Impact of older sister having a teenage pregnancy

Tabular array 1 displays the descriptive statistics of the covariates and outcome variables. Of the girls having an older sister with a teenage pregnancy, twoscore.4 % had a teenage pregnancy. This is significantly higher than the ten.3 % teenage pregnancy rate amidst those not having an older sister with a teenage pregnancy.

Table 1 Covariates and outcomes (older sister having a teenage pregnancy)

Full size table

The covariates, in general, accord with social stratification theory [37]. Teens with an older sis having a teenage pregnancy were likewise more probable to take been built-in to an single mother and accept a mother who herself was a teenage mother (43 % versus 14 %). At age 14, approximately 42 % of those whose older sister had a teenage pregnancy lived in Rural Mid/Northern Manitoba; simply 22 % of those whose older sister did not have a teenage pregnancy lived in this region at age fourteen. Lower teenage pregnancy was associated with residence in relatively prosperous southern Manitoba. Individuals with older sisters having teenage pregnancies were more than likely to alive in lower socioeconomic status neighborhood (higher SEFI scores at age 14) with higher rates of residential mobility (68 % vs 59 %), family structure change (28 % vs 16 %), and mental wellness issues (19 % vs sixteen %).
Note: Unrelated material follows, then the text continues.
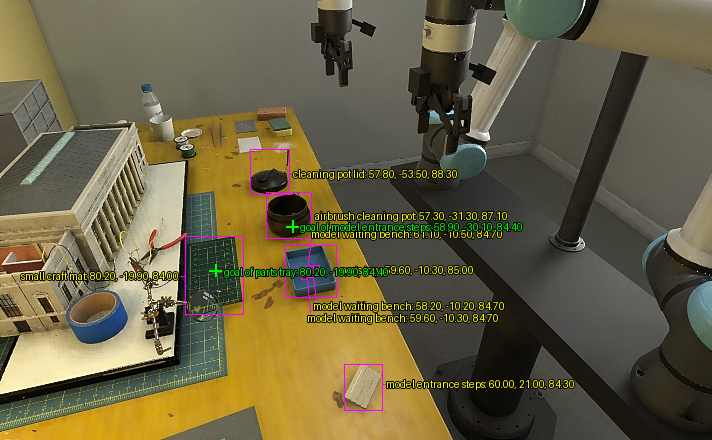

After propensity score matching (on all variables in Fig. 2), the terminal sample consisted of 1873 cases and 3746 controls (1:2); a full of 1618 cases and 9878 controls were excluded from the analysis. T-statistics calculated for each covariate before and afterward matching to bank check for covariate balance; all covariates differed significantly in the unmatched sample and balanced in the matched sample (Fig. 2).

The terminal conditional logistic regression model indicates the odds of becoming pregnant before age twenty for those having an older sister with a teenage pregnancy to exist 3.38 (99 % CI two.77–4.13) times greater than for girls whose older sis(s) did not have a teenage pregnancy (Tabular array 3).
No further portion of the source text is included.